Por tanto, quien no cumplió su promesa y rompió las reglas, fue la directiva. Sencillamente, no puedo “ofrecer algo a cambio” del regreso del escudo tradicional de Chivas, y ningún aficionado está éticamente en necesidad de hacerlo; al contrario, nosotros podemos exigir que Jorge Vergara le dé valor a sus propias palabras y que las respalde con hechos.
Ahora bien, si la directiva se dedica a respetar su palabra y las tradiciones del Rebaño Sagrado en vez de “echarnos la bolita” a los aficionados, seguramente se volverían a ganar mi confianza y la de millones de mexicanos que apoyamos al Chiverío. En consecuencia, y como bola de nieve, se venderían más playeras, artículos, recuerditos, boletos para el estadio, productos de los patrocinadores y demás.
Imagino que esa no era la respuesta que esperaba Sergio Granados, así que tratando de entender su pregunta, y aceptando sin conceder, en lo personal no creo tener algo material que le interese a Vergara. ¿Mi Jetta 88 que descansa un día a la semana y un sábado al mes? ¿Mis libros de comunicación? ¿Los 100 varitos que tengo en la bolsa para ponerle crédito al celular? No creo que nada de eso le importe, ni que le sirvan de mucho.
No obstante, hablando a título personal y no “a cambio de que regresara el escudo”, sino por que la directiva cumpla su palabra y restablezca la confianza, de manera espontánea yo le daría a Chivas lo más valioso que tengo: mi apoyo e ideas.
Alguna vez comenté con Sergio Granados que no me interesaba participar en el concurso del desplegado del Chivas contra Toluca de la jornada 1 del Torneo Bicentenario porque no me gusta la tónica de los desplegados, que suele ser de mofa. Yo, más bien, propondría apoyar a Chivas, sin atacar al rival, y por eso le sugerí que preferiría que se organizara un concurso de canciones de apoyo al Chiverío; algo así como una guerra de bandas rojiblancas. Parece que le agradó la idea.

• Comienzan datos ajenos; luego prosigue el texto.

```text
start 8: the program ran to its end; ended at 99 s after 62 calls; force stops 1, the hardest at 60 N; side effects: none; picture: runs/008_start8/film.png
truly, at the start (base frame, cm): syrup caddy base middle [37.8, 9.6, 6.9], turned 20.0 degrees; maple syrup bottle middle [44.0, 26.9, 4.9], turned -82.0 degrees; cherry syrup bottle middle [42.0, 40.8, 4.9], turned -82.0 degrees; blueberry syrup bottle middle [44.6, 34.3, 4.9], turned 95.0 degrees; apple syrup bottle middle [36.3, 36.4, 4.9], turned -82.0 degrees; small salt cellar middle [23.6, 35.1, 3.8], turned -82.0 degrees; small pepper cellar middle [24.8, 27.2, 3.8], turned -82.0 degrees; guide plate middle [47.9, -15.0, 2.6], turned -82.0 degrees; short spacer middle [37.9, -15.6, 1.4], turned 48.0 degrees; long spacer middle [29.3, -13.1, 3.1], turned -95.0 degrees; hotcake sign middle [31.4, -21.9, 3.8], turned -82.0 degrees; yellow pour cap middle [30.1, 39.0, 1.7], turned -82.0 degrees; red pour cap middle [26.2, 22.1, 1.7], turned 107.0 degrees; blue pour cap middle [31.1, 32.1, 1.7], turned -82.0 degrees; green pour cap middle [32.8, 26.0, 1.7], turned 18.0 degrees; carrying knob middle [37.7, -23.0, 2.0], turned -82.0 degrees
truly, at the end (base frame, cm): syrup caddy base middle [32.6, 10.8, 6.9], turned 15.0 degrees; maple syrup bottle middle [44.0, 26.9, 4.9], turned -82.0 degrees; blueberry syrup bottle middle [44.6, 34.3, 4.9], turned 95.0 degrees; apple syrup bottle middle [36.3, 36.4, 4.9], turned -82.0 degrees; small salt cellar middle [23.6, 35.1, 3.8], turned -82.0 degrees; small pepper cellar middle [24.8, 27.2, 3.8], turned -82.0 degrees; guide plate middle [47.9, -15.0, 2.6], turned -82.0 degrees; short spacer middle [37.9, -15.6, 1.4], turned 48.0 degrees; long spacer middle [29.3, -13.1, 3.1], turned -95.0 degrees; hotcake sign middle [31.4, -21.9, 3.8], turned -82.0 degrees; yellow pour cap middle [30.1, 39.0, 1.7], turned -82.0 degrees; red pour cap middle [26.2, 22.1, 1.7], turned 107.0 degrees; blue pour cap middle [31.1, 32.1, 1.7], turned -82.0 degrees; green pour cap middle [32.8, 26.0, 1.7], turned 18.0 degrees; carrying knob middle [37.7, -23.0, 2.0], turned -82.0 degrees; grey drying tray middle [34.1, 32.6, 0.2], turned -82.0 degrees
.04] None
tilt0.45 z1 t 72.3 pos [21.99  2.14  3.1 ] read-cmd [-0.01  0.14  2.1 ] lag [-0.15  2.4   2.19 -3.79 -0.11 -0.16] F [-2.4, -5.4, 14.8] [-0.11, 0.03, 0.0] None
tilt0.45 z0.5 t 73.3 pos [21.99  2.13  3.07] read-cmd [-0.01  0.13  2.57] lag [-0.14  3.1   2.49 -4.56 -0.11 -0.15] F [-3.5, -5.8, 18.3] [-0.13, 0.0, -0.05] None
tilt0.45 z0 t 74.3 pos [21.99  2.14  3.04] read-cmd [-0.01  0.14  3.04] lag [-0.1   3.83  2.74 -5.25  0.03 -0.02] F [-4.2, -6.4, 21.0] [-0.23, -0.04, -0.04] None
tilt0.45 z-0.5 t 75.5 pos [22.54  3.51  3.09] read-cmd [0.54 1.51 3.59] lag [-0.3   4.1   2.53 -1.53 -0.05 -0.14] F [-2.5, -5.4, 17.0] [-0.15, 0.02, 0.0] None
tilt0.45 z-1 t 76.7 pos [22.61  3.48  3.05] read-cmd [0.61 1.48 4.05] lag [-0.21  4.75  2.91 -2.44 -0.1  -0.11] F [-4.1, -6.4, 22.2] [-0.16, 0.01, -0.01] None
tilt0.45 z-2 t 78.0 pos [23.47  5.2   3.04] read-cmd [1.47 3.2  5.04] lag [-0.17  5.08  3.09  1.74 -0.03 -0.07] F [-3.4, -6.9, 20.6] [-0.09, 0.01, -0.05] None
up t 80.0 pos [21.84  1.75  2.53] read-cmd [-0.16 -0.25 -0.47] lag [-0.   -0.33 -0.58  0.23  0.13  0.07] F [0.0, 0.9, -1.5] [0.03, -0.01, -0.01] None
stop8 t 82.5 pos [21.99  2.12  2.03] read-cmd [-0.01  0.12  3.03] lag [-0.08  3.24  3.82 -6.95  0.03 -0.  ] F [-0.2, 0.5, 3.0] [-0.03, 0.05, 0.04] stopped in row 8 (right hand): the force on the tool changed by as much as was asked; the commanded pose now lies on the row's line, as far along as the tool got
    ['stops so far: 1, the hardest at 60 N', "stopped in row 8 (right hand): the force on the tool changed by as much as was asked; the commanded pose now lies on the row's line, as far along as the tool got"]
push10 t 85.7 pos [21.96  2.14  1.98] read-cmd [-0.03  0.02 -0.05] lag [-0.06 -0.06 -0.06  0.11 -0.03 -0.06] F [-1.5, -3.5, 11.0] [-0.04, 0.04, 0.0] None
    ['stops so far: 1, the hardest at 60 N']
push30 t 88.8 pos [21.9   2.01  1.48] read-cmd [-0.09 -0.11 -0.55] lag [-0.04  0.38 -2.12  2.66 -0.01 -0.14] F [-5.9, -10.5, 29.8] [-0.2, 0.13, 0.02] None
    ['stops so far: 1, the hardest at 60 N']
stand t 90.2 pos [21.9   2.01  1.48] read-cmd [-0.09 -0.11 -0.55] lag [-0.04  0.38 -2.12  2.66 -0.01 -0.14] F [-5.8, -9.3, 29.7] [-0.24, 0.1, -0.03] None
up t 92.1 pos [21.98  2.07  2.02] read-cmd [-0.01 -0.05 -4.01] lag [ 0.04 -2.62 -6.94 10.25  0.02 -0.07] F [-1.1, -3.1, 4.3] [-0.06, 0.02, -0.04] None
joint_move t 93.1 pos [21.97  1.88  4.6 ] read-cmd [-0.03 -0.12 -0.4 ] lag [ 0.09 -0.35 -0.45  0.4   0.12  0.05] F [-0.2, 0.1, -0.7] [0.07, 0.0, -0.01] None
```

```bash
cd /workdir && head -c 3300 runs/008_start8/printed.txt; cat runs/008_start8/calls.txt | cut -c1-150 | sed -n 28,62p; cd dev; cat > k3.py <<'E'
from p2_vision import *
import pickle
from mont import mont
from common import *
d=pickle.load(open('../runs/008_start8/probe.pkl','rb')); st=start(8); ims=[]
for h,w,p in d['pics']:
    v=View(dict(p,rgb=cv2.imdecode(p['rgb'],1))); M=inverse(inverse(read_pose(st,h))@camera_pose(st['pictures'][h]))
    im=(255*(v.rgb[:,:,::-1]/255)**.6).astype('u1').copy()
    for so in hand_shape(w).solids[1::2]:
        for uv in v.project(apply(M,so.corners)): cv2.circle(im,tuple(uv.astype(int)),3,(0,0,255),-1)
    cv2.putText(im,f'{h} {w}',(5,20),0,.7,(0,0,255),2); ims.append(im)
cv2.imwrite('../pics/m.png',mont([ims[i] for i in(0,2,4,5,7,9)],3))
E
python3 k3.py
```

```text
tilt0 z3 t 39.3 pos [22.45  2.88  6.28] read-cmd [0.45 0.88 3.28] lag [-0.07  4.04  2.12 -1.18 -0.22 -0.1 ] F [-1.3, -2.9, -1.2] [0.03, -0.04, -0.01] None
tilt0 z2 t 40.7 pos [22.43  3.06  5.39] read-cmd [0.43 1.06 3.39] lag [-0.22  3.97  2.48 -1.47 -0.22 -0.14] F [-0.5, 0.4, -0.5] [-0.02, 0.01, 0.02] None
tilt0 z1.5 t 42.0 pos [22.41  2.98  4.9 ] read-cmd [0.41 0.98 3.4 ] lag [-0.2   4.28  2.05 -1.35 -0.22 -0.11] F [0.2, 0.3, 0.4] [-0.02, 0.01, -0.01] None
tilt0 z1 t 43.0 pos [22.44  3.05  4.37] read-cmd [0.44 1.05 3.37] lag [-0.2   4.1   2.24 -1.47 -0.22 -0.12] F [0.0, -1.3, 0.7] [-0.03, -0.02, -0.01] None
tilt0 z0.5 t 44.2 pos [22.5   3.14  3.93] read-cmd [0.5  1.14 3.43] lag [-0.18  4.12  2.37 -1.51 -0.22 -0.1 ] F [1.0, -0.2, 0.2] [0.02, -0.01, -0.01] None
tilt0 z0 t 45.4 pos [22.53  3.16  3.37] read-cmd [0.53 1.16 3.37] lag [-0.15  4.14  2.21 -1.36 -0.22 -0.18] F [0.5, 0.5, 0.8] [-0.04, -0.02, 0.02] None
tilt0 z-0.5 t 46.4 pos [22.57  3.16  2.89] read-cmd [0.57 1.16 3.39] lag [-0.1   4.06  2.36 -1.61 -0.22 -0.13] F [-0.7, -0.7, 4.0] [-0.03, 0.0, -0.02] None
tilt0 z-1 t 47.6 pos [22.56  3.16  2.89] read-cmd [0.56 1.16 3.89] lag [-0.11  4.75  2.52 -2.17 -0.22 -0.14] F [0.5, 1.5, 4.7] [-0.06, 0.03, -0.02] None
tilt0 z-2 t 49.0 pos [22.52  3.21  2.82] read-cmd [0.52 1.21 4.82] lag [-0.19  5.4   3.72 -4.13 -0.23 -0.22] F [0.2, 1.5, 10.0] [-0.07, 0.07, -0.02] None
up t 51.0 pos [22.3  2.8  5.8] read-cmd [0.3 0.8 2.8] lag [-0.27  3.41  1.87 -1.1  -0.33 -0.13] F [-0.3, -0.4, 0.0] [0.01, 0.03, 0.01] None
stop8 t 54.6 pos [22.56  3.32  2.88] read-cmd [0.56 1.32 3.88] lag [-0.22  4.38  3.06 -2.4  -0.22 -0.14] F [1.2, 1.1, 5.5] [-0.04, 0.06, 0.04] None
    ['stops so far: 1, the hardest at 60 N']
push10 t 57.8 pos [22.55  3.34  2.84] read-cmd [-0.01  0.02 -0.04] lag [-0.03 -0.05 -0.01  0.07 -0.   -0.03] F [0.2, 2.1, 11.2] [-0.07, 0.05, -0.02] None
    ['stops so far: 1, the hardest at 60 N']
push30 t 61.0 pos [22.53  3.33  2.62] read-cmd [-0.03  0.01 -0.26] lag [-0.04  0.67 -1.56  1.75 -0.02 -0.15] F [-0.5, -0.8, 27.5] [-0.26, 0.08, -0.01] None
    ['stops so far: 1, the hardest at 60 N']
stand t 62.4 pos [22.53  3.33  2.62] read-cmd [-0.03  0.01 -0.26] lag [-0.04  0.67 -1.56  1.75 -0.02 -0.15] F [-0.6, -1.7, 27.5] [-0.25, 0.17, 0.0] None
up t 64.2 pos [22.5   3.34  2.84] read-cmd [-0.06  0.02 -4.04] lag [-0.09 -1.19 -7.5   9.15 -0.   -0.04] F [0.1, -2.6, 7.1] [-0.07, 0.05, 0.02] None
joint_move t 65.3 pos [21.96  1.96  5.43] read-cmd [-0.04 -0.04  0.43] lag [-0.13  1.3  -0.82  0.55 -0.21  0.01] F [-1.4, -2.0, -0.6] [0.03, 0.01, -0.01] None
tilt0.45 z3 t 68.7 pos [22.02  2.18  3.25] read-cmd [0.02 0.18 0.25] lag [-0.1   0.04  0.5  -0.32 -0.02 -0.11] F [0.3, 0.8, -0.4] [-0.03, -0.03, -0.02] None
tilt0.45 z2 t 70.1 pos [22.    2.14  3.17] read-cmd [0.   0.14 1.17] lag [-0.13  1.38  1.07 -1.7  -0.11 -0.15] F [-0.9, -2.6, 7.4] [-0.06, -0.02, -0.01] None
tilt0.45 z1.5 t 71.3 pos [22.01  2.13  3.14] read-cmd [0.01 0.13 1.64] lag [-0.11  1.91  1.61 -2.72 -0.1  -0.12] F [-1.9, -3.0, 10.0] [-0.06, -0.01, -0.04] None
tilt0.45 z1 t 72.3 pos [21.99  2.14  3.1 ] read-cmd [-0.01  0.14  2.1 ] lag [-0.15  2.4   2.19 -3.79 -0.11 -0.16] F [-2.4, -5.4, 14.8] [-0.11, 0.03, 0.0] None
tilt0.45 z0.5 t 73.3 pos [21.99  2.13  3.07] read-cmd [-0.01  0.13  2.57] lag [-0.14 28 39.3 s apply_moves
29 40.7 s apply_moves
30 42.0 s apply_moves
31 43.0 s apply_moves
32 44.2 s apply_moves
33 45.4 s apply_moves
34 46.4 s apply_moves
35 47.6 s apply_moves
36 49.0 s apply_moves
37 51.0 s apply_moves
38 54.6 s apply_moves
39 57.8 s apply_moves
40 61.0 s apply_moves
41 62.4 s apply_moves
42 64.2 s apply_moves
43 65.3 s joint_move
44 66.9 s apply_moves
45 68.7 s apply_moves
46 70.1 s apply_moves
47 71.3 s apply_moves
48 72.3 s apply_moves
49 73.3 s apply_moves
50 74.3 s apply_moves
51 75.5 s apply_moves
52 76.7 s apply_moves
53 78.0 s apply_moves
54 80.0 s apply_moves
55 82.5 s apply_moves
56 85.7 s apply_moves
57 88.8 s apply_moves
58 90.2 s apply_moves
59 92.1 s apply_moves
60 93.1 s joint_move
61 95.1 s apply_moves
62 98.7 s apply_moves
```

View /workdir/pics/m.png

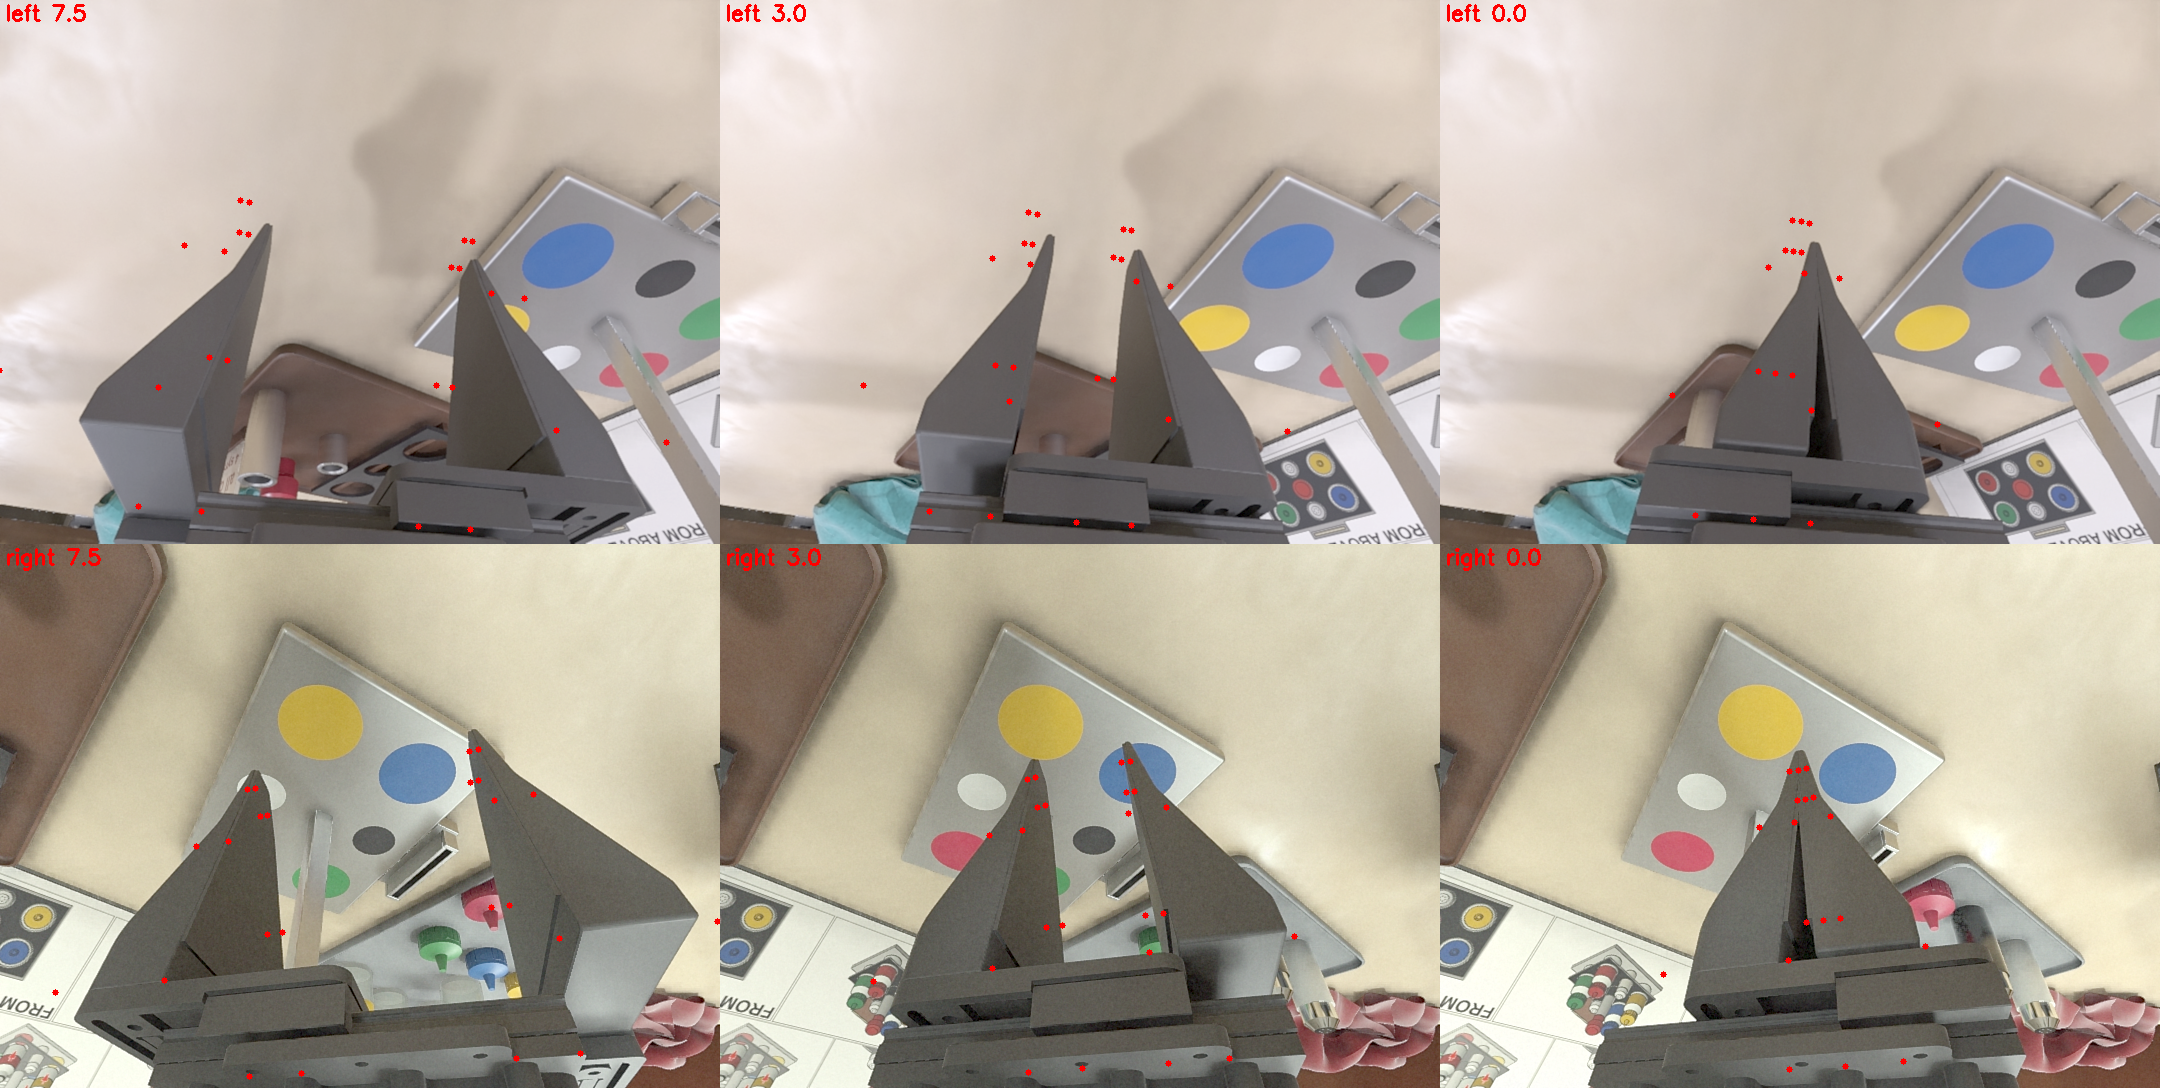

Ese es un buen ejemplo; evidentemente, yo no tengo los medios ni la capacidad para organizar tal concurso por cuenta propia (aunque no estaría mal intentarlo), pero puedo ofrecer esa, y otras ideas, a la directiva. Y lo mejor de todo es que esa idea y más pueden ser aportadas por toda la afición rojiblanca, pero antes, insisto, se debe reestablacer la confianza.
Debo decir algo más: ser incondicional de Chivas no me ha llevado ni me llevará a dejar de criticar un posible mal manejo de la directiva en el futuro (otra salida mala onda de un jugador emblemático sería terrorífica). Soy autocrítico conmigo, y por tanto lo soy con mi equipo. Sé que a mucha gente no le gustan las críticas porque creen que son ataques, pero debo aclarar que las críticas, más bien, son observaciones que pueden ser constructivas, no sólo destructivas.
En fin, que falta mucho por hacer para mejorar la relación entre la afición y la directiva. Las encuestas colocan a Chivas como el equipo del futbol mexicano con mayor número de aficionados, pero hoy tuve tiempo de leer una nota en Crónica en donde se dice que, a pesar de esto y de su paso imbatible en el Torneo Bicentenario, el Chiverío apenas registra el séptimo lugar en asistencia a su estadio, detrás del América (sin duda, ayudados por la tragicomedia Cabañas y por recibir en casa a los cementeros), Cruz Azul, Tigres, Querétaro, Morelia, Monterrey y Atlas.
Está visto que no basta con resultados, así que ahora yo pregunto: ¿Qué está dispuesta la directiva del Club Guadalajara a ofrecerle a la afición del Rebaño para volver a recuperar su confianza?